Kamu bisa menggunakan tips ini di usahamu sebagai promosi. Beberapa contoh layanan GRATIS yang bisa atau sering ditemukan adalah sebagai berikut:

  • buy 1 get 1
  • beli minimal 100K dapat produk A GRATIS!
  • beli produk A GRATIS voucher belanja
  • GRATIS ongkir untuk pembelian minimal 90K
  • beli produk bundle GRATIS voucher minuman
  • dan lain-lain

Pancing dengan Garansi

Garansi adalah salah satu hal yang bisa membuat customer menjadi mudah percaya dengan produk yang dijual. Jika kamu memiliki produk atau jasa yang kamu rasa sudah benar-benar berkualitas bagus, ada baiknya untuk memberikan garansi kepada customer yang membeli produk atau jasamu.

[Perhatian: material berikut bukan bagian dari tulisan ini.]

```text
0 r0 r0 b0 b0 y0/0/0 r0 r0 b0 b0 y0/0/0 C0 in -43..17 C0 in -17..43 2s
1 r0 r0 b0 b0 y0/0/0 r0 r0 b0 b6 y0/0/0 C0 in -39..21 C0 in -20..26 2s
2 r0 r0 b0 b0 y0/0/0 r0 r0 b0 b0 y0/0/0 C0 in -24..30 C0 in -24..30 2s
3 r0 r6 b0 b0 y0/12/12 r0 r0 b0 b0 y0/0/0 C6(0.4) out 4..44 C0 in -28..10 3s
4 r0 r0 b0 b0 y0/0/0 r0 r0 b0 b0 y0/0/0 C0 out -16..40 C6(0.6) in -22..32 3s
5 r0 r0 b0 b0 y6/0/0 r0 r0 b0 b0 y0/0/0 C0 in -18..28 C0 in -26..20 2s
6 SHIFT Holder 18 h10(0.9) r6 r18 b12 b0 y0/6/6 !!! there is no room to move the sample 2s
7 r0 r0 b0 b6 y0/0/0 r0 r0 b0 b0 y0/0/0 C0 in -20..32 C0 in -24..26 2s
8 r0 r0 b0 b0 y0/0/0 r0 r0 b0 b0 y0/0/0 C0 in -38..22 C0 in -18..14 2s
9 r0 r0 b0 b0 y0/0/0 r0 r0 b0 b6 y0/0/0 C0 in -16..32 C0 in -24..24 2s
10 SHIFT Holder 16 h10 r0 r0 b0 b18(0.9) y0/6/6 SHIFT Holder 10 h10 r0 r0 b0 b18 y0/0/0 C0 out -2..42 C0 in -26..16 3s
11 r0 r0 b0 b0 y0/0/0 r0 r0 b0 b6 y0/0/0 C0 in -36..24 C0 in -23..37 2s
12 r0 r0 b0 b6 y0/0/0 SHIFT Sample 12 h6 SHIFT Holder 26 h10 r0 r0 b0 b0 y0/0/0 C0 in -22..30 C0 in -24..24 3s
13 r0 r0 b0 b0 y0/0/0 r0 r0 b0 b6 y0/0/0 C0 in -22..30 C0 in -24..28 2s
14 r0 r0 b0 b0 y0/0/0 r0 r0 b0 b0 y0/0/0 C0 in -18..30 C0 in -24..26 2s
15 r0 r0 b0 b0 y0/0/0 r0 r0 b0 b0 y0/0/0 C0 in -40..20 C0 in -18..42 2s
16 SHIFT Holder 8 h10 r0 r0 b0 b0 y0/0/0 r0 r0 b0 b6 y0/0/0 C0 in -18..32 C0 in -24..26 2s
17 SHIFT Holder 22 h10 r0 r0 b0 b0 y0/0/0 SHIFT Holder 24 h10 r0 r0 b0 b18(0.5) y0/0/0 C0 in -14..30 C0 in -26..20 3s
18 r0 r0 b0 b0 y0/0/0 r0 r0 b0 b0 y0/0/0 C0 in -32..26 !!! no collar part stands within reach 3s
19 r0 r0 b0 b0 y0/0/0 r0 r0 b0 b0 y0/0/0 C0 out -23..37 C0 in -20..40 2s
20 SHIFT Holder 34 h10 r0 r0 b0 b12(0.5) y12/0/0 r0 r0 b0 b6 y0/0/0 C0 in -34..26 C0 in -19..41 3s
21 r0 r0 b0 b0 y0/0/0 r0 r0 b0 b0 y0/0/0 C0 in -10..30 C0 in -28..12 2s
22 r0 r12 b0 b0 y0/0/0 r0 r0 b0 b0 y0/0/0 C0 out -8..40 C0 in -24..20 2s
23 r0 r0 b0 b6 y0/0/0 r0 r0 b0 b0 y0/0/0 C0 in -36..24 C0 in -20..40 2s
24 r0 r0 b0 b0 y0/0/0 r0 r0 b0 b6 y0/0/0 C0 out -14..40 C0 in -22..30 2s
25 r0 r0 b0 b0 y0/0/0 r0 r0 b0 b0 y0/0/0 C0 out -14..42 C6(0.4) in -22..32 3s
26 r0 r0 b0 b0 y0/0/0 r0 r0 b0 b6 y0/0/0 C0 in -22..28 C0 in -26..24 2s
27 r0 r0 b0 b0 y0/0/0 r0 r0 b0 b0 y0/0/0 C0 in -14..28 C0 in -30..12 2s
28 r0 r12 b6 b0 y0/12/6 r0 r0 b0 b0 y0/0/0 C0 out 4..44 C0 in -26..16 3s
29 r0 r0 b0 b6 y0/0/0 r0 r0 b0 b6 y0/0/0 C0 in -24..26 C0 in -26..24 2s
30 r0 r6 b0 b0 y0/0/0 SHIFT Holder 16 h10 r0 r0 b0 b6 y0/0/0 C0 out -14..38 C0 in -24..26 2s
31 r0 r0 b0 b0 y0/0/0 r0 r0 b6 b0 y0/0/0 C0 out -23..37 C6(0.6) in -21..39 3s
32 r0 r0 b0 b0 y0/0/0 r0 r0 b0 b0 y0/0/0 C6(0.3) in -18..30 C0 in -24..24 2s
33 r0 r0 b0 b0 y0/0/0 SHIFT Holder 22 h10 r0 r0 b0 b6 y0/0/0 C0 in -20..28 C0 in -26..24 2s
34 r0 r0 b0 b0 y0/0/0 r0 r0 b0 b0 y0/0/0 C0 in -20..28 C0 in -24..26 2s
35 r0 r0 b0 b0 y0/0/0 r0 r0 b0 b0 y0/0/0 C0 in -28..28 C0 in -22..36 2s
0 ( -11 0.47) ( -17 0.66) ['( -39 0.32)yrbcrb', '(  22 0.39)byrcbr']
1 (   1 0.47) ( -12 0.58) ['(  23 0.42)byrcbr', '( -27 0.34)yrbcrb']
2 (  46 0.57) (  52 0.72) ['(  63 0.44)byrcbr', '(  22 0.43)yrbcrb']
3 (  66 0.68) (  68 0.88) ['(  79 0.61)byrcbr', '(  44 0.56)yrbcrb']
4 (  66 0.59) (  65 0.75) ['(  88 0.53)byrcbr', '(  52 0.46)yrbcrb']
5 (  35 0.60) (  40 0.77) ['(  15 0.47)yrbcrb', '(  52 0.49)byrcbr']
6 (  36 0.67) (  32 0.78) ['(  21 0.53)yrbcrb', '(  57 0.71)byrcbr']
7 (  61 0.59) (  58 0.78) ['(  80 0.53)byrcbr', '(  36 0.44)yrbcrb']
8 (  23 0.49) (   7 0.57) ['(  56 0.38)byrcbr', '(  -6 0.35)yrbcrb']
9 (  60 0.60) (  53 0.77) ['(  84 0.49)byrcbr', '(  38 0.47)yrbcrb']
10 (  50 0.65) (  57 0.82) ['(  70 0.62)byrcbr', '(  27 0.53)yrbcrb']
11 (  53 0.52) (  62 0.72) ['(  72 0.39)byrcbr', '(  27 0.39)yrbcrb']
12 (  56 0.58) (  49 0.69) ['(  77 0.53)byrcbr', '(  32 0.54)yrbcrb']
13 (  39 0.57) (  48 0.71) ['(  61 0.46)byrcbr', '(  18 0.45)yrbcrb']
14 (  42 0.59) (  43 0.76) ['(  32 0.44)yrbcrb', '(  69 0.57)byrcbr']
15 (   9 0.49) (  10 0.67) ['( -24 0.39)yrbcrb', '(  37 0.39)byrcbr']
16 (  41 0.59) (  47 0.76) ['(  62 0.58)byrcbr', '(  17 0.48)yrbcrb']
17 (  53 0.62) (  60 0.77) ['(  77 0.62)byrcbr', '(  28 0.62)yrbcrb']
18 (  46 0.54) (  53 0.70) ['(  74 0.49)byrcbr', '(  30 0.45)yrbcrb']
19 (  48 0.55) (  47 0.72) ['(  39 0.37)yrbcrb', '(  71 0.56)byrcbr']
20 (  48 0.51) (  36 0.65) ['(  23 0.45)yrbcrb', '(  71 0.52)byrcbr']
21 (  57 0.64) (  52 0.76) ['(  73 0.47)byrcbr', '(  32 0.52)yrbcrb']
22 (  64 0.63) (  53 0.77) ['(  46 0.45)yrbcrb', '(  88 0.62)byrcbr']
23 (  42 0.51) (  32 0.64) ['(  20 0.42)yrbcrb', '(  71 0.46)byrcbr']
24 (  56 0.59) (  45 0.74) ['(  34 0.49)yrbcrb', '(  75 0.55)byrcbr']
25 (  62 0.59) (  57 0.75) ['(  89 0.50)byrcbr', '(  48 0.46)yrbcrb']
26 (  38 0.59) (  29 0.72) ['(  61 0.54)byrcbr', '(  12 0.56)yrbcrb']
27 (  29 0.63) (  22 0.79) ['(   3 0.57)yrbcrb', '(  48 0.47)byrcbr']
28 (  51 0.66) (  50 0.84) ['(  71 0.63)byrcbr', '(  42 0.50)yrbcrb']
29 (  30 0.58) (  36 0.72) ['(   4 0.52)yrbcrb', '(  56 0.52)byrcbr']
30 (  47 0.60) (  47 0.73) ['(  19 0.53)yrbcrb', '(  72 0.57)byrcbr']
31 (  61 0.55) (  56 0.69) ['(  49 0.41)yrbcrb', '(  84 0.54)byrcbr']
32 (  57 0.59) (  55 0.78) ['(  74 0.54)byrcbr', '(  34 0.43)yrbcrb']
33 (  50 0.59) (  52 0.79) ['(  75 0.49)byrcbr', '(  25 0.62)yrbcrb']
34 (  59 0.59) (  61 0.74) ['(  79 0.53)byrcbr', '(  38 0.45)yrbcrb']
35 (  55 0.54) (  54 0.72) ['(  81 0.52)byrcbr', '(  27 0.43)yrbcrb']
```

Beberapa contoh penggunaan garansi dalam bisnis yang bisa digunakan adalah:

  • Garansi uang kembali jika tidak puas
  • Garansi dapat produk bundle jika produk tidak sesuai harapan
  • Garansi dapat produk B jika produk yang sampai bocor
  • Garansi dapat sayur B jika sayur A tidak segar
  • dan lain-lain

Dapatkan Jawaban “YA”

Hal ini tentunya bisa kamu aplikasikan secara online (di website atau social media) atau pun offline. Hal ini bisa digunakan jika mungkin ada customer yang pada awalnya memang belum pernah mencoba atau tahu tentang suatu produk, tapi sudah sok tahu dan mungkin meremehkan produk atau jasa yang ditawarkan.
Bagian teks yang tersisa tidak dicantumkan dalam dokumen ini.